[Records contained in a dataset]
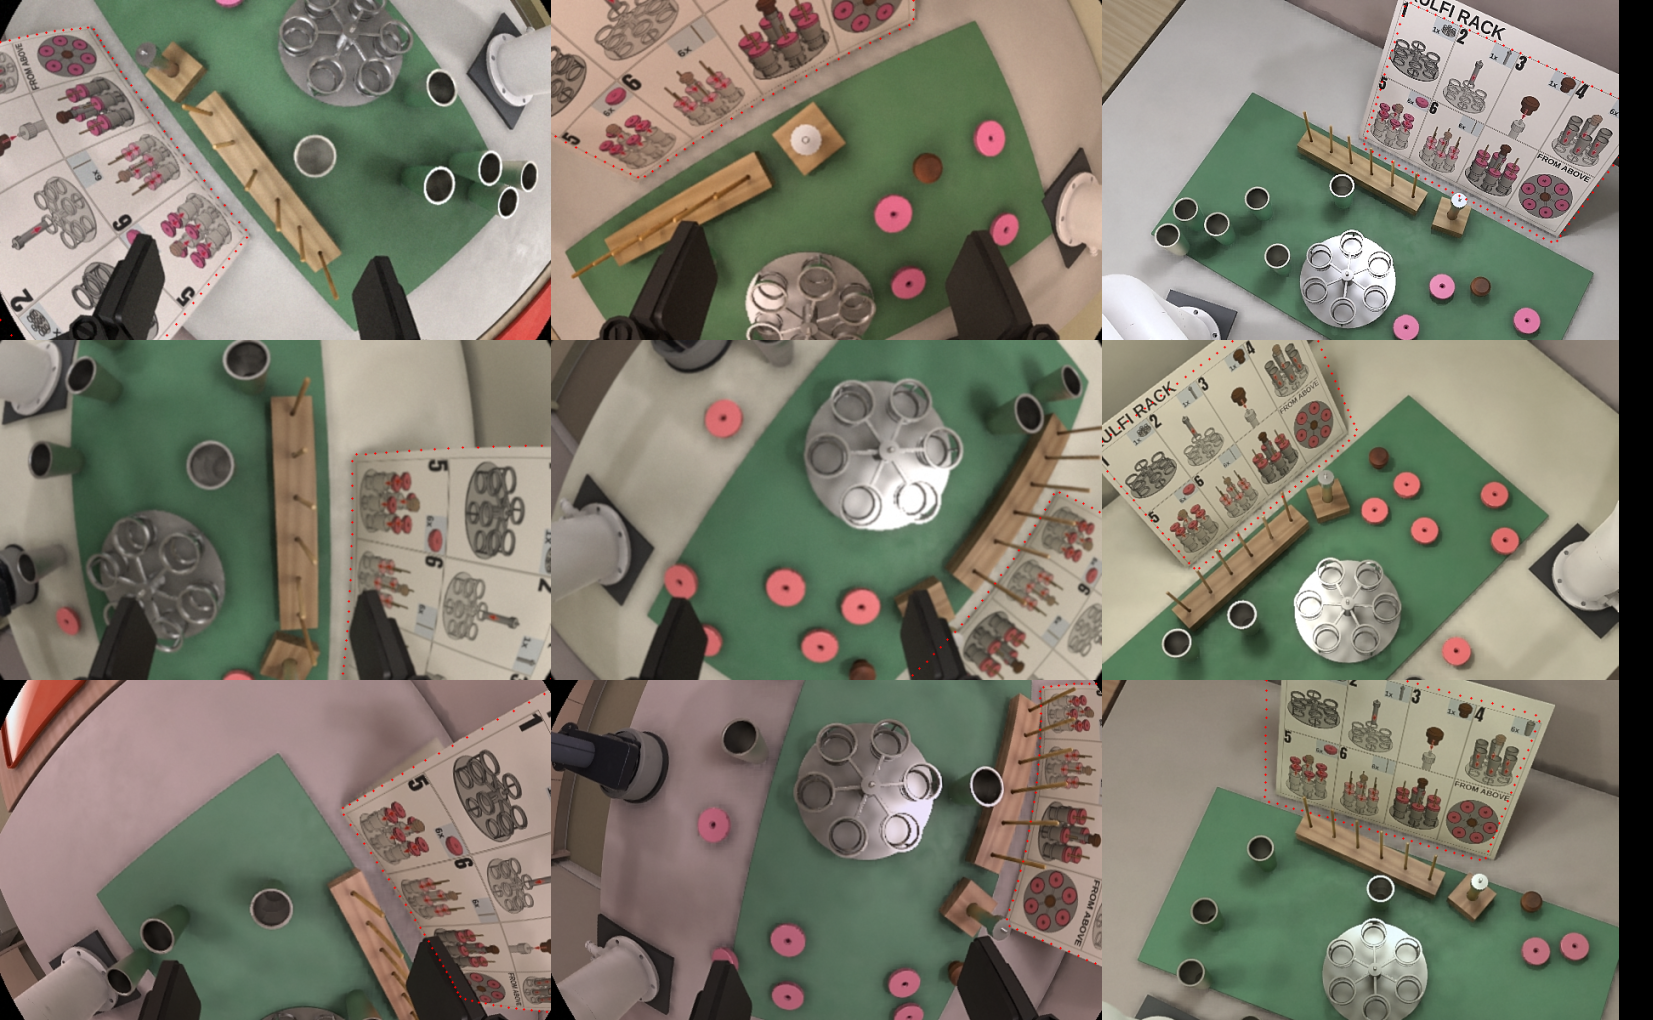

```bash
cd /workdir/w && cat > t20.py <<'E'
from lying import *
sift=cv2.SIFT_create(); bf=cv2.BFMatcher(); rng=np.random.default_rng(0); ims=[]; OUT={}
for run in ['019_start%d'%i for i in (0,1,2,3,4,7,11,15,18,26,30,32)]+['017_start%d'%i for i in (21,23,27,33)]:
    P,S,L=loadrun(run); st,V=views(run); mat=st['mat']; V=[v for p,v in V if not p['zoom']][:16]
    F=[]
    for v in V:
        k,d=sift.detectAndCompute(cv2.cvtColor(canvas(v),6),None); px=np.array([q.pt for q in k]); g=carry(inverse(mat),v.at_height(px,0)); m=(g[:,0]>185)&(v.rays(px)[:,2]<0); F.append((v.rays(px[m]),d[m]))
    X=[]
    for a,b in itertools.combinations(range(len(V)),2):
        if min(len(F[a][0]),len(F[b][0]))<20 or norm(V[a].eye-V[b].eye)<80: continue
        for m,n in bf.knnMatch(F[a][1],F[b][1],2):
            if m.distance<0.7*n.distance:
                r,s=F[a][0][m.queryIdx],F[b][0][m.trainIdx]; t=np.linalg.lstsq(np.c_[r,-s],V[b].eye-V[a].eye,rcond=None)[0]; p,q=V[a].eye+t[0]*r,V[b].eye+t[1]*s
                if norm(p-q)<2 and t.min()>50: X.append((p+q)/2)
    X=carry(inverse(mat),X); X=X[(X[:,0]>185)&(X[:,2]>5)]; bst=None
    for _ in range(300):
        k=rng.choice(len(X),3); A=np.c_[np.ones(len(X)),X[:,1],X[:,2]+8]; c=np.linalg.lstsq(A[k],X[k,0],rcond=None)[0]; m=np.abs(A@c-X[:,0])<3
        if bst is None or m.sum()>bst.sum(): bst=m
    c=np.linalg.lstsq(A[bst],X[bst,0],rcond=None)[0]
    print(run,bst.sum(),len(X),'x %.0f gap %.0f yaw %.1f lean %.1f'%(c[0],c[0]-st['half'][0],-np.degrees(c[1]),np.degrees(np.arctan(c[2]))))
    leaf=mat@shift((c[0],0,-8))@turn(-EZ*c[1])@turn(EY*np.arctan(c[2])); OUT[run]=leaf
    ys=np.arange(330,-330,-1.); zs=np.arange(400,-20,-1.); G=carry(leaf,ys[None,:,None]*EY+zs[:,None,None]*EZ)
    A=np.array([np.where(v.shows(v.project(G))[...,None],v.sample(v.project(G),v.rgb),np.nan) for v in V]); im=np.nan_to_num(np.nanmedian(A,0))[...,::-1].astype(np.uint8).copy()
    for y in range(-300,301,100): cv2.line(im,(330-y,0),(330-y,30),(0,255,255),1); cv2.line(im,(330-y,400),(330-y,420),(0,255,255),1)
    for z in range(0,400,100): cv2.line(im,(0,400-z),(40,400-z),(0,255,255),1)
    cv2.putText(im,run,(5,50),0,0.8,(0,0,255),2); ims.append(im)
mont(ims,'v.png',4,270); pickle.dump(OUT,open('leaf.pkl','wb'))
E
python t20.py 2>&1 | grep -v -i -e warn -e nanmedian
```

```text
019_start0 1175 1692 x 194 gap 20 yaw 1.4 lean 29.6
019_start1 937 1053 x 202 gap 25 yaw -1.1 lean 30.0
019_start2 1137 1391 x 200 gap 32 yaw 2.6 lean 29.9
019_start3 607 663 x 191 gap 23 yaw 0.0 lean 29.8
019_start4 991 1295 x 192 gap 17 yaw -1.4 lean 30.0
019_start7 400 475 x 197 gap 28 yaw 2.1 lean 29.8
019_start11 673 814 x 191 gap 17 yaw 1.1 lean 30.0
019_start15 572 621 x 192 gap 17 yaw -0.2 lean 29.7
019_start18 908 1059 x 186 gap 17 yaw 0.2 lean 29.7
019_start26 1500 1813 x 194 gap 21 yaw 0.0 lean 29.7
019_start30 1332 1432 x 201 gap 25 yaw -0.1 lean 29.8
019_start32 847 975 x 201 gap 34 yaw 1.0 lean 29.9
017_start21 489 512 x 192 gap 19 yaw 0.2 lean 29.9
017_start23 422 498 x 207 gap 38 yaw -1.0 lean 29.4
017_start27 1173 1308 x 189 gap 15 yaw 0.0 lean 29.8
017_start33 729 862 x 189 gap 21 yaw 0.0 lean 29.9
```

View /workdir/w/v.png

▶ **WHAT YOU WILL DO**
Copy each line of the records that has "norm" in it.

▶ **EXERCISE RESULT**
        if min(len(F[a][0]),len(F[b][0]))<20 or norm(V[a].eye-V[b].eye)<80: continue
                if norm(p-q)<2 and t.min()>50: X.append((p+q)/2)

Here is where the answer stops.